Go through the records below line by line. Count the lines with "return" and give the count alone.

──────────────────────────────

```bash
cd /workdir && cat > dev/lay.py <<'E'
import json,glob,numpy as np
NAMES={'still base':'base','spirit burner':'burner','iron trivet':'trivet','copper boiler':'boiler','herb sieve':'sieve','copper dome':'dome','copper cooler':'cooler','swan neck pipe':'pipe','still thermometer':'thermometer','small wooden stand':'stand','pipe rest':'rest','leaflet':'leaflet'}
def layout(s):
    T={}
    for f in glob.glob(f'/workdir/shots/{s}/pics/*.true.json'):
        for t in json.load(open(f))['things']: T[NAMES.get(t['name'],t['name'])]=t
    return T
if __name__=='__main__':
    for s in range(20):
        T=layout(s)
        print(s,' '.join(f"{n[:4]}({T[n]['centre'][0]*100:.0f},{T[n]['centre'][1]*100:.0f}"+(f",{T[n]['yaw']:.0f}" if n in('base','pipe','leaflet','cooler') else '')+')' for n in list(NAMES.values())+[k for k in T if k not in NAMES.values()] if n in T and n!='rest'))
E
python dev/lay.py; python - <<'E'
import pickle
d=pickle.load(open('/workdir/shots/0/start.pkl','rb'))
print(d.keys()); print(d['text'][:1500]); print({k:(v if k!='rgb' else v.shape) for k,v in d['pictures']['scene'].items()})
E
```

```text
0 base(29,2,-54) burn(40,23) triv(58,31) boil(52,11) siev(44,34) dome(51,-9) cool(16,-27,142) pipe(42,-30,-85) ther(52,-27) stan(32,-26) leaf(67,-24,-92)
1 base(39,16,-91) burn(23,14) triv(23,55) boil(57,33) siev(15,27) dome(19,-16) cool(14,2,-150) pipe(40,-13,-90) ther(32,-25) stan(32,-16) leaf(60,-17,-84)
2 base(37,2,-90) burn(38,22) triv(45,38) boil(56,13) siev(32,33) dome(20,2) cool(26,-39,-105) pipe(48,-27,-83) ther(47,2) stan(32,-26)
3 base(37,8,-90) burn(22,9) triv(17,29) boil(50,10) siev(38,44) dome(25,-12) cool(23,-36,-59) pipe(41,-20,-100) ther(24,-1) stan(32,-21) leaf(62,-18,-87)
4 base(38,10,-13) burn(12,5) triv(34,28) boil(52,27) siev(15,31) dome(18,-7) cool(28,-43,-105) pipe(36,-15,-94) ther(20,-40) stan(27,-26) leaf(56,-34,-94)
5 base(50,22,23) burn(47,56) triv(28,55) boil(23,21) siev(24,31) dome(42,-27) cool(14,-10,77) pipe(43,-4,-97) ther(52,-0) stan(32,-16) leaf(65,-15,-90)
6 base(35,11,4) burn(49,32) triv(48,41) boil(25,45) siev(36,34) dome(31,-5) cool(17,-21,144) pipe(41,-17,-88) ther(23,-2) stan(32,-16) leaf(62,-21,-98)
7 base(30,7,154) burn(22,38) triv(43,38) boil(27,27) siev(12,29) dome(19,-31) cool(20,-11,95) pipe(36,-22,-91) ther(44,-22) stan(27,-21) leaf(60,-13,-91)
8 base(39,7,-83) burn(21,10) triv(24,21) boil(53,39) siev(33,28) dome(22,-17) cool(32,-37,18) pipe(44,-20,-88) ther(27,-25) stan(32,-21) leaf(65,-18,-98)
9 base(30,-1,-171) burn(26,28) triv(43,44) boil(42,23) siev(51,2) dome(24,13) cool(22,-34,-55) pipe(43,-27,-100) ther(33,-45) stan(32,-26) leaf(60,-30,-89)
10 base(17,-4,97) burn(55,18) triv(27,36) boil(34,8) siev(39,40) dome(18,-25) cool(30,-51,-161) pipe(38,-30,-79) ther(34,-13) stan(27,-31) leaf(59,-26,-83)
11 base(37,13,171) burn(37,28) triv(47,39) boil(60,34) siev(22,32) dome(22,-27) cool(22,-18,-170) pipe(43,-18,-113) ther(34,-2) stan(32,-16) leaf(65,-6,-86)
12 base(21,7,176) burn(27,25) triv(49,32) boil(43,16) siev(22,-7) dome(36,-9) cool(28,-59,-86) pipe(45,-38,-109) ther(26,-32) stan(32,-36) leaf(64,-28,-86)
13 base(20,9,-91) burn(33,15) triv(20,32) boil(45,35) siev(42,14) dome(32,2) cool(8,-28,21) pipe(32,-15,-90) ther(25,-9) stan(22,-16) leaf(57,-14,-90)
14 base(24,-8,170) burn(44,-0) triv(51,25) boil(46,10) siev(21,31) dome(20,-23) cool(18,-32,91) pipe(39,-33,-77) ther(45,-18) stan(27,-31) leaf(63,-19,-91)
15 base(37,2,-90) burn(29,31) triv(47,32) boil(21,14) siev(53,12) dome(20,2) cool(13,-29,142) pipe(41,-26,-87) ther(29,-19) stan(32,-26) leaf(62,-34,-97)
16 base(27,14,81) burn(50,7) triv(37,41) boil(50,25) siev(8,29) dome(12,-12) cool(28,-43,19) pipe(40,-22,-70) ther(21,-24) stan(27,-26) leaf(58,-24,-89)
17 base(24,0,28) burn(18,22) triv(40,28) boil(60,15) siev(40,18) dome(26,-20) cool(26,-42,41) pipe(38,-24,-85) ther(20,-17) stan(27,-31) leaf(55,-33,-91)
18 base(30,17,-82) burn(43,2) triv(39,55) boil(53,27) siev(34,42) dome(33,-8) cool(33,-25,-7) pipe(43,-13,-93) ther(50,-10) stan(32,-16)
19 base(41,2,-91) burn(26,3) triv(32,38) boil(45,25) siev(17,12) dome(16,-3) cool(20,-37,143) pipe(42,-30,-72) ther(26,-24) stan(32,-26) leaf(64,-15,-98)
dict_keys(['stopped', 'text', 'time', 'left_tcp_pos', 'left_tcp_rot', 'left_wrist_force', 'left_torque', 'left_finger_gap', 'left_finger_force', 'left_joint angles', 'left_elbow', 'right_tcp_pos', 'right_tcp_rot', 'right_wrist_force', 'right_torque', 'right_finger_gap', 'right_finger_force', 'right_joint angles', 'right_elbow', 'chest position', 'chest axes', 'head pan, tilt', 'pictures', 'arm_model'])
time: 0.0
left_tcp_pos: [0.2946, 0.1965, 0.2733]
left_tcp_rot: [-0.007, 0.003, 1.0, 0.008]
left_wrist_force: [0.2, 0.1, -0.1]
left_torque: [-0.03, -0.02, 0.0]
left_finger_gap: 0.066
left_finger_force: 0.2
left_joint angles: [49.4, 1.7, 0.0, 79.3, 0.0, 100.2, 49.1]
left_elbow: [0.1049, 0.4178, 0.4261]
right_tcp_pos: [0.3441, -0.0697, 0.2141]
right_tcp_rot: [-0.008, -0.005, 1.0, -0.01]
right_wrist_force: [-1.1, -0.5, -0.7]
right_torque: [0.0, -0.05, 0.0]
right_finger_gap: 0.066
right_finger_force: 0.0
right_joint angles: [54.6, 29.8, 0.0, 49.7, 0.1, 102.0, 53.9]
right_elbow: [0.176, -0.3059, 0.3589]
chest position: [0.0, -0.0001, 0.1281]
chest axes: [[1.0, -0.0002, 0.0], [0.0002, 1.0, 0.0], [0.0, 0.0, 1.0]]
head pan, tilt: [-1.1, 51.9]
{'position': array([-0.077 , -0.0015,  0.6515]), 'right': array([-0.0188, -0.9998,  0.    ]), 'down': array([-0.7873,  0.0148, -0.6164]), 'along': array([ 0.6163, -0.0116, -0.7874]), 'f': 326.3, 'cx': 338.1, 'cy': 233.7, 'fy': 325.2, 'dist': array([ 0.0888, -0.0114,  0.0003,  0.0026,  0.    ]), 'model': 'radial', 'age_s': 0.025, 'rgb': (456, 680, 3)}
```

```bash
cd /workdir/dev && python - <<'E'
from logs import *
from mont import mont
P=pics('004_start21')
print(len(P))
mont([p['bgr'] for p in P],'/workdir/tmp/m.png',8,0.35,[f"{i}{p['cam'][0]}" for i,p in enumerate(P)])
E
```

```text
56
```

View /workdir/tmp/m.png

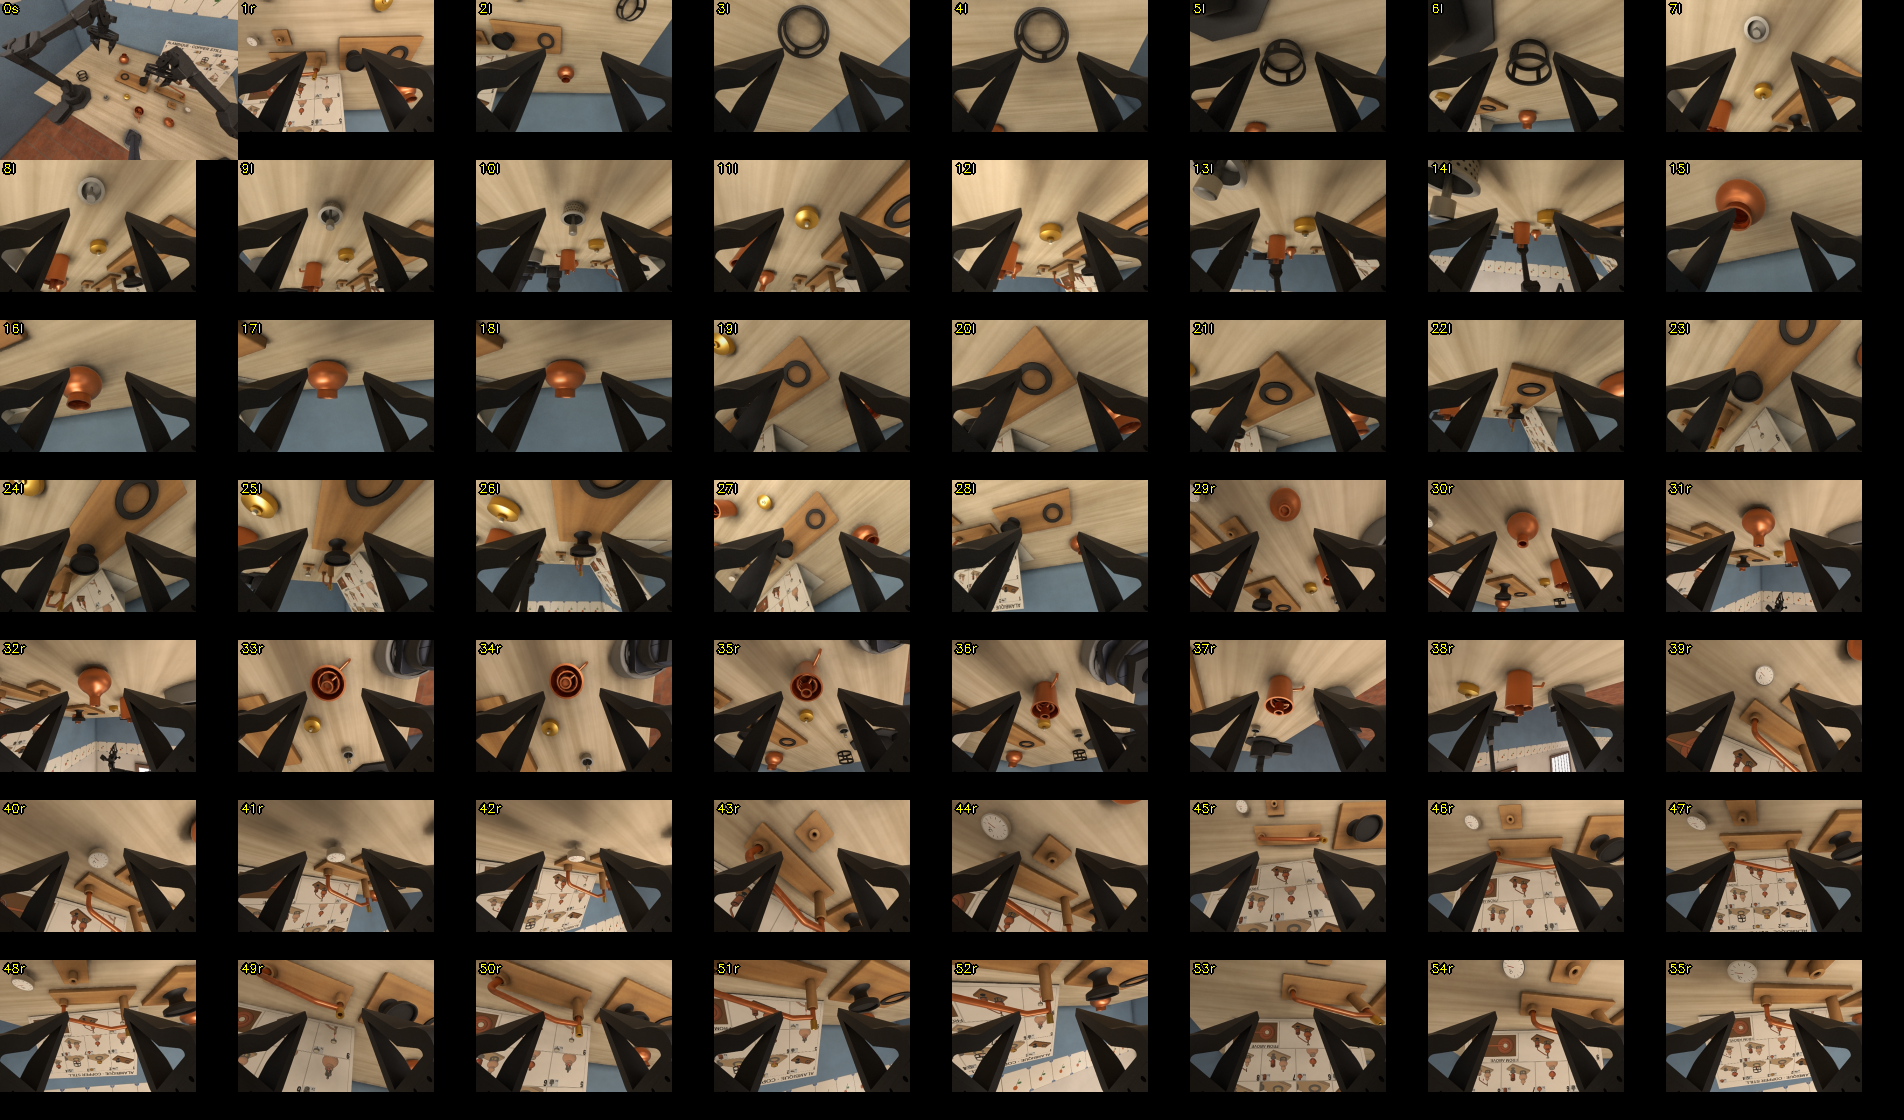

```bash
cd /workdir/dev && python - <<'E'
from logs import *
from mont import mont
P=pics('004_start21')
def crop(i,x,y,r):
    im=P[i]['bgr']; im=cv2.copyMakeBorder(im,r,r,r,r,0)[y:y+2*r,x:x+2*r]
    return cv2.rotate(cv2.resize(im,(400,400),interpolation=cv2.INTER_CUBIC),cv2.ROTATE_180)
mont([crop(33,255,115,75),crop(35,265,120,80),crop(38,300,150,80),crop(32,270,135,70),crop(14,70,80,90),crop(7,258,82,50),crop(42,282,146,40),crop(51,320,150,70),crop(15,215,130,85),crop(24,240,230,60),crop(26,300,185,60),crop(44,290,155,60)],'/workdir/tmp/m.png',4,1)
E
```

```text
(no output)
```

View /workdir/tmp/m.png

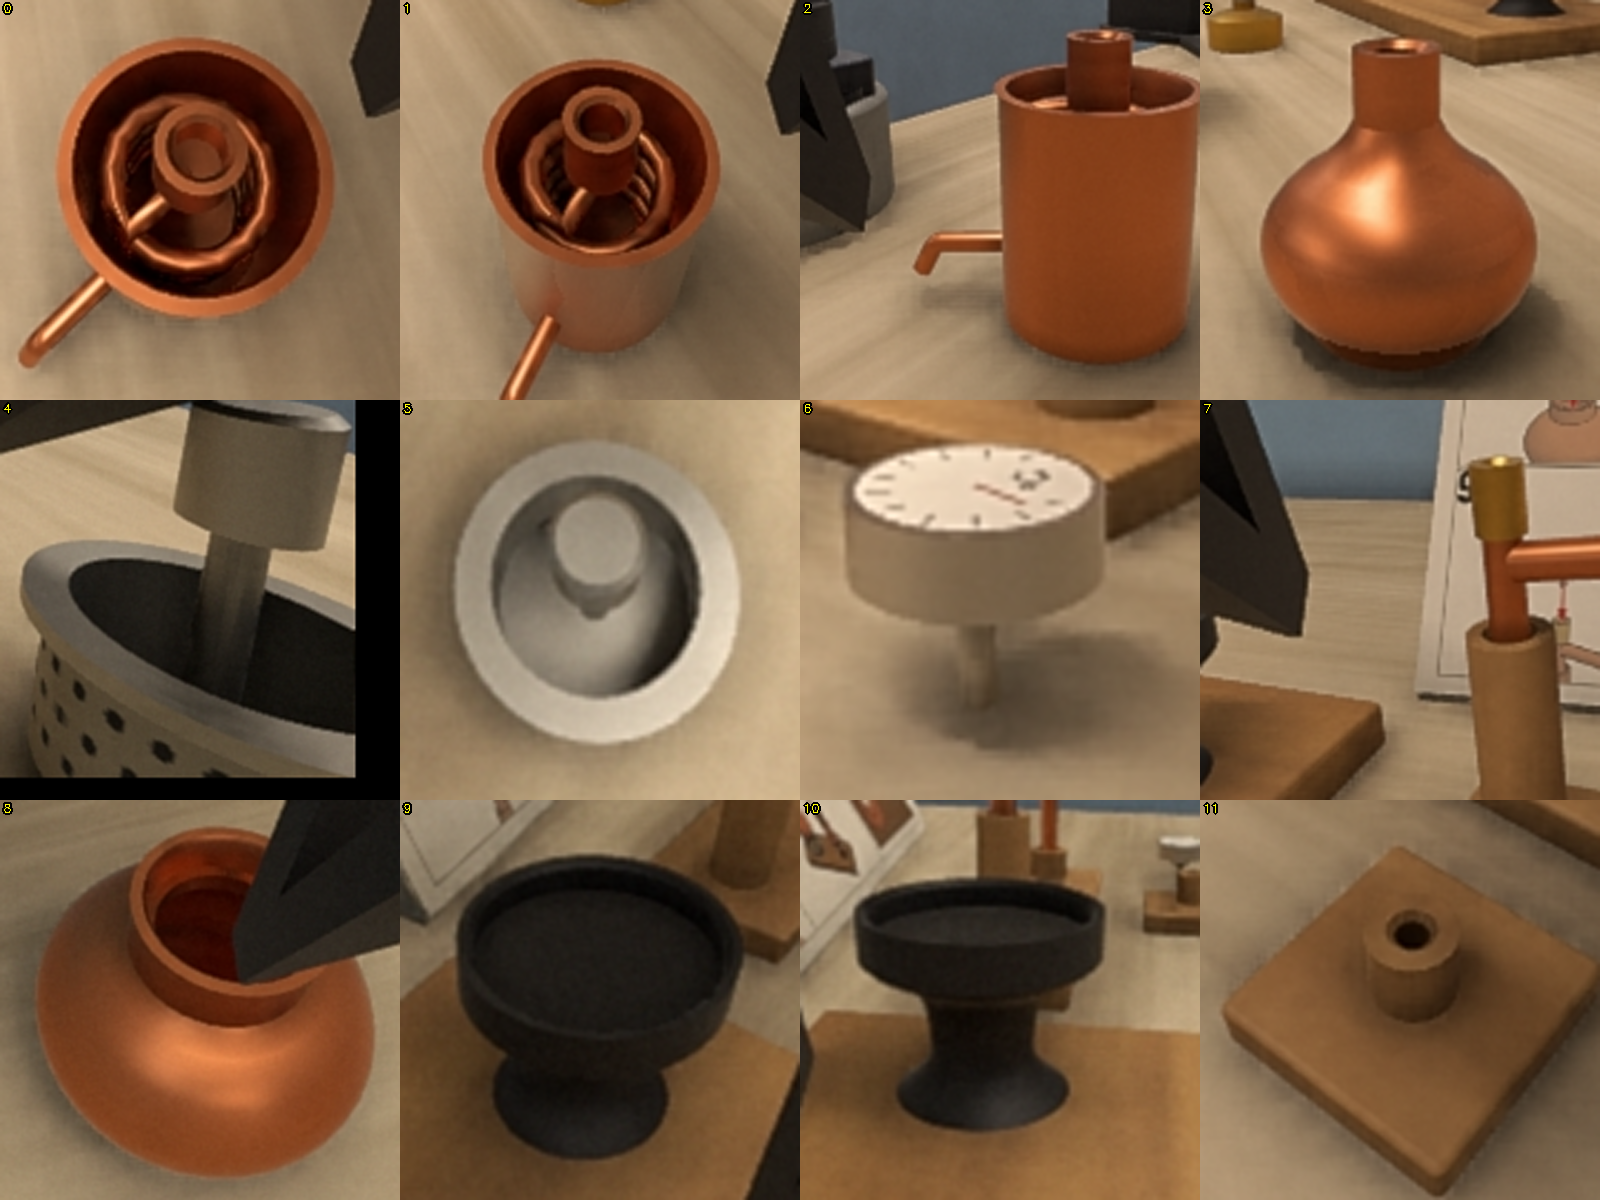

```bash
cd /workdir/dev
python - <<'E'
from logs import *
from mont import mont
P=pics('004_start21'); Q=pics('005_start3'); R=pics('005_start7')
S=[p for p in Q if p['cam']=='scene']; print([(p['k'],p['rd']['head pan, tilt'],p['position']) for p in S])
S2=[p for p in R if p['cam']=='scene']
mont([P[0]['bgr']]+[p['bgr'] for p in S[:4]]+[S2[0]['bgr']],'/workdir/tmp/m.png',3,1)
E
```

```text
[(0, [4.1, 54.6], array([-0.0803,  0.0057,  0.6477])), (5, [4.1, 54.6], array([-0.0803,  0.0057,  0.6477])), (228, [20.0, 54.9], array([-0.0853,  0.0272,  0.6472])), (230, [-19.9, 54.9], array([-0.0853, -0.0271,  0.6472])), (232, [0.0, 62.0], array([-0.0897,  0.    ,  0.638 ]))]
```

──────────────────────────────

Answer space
2